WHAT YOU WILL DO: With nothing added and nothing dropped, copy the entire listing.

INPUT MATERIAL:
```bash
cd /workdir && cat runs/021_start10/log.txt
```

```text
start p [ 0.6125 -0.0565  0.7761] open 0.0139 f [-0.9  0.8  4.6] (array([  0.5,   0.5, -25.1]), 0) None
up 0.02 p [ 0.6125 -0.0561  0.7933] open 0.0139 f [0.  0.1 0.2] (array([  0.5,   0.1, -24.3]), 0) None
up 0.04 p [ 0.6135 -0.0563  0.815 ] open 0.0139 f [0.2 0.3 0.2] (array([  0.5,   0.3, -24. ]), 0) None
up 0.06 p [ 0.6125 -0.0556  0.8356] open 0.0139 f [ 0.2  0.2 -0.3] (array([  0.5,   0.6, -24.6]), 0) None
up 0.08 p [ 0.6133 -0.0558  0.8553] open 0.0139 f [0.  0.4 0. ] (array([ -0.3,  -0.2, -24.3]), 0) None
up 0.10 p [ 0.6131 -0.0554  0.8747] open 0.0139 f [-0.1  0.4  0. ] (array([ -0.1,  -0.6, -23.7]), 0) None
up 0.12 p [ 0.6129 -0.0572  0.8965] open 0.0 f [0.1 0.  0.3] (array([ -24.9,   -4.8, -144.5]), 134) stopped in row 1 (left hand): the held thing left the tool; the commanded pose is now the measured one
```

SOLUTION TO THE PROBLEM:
```bash
cd /workdir && cat runs/021_start10/log.txt
```

```text
start p [ 0.6125 -0.0565  0.7761] open 0.0139 f [-0.9  0.8  4.6] (array([  0.5,   0.5, -25.1]), 0) None
up 0.02 p [ 0.6125 -0.0561  0.7933] open 0.0139 f [0.  0.1 0.2] (array([  0.5,   0.1, -24.3]), 0) None
up 0.04 p [ 0.6135 -0.0563  0.815 ] open 0.0139 f [0.2 0.3 0.2] (array([  0.5,   0.3, -24. ]), 0) None
up 0.06 p [ 0.6125 -0.0556  0.8356] open 0.0139 f [ 0.2  0.2 -0.3] (array([  0.5,   0.6, -24.6]), 0) None
up 0.08 p [ 0.6133 -0.0558  0.8553] open 0.0139 f [0.  0.4 0. ] (array([ -0.3,  -0.2, -24.3]), 0) None
up 0.10 p [ 0.6131 -0.0554  0.8747] open 0.0139 f [-0.1  0.4  0. ] (array([ -0.1,  -0.6, -23.7]), 0) None
up 0.12 p [ 0.6129 -0.0572  0.8965] open 0.0 f [0.1 0.  0.3] (array([ -24.9,   -4.8, -144.5]), 134) stopped in row 1 (left hand): the held thing left the tool; the commanded pose is now the measured one
```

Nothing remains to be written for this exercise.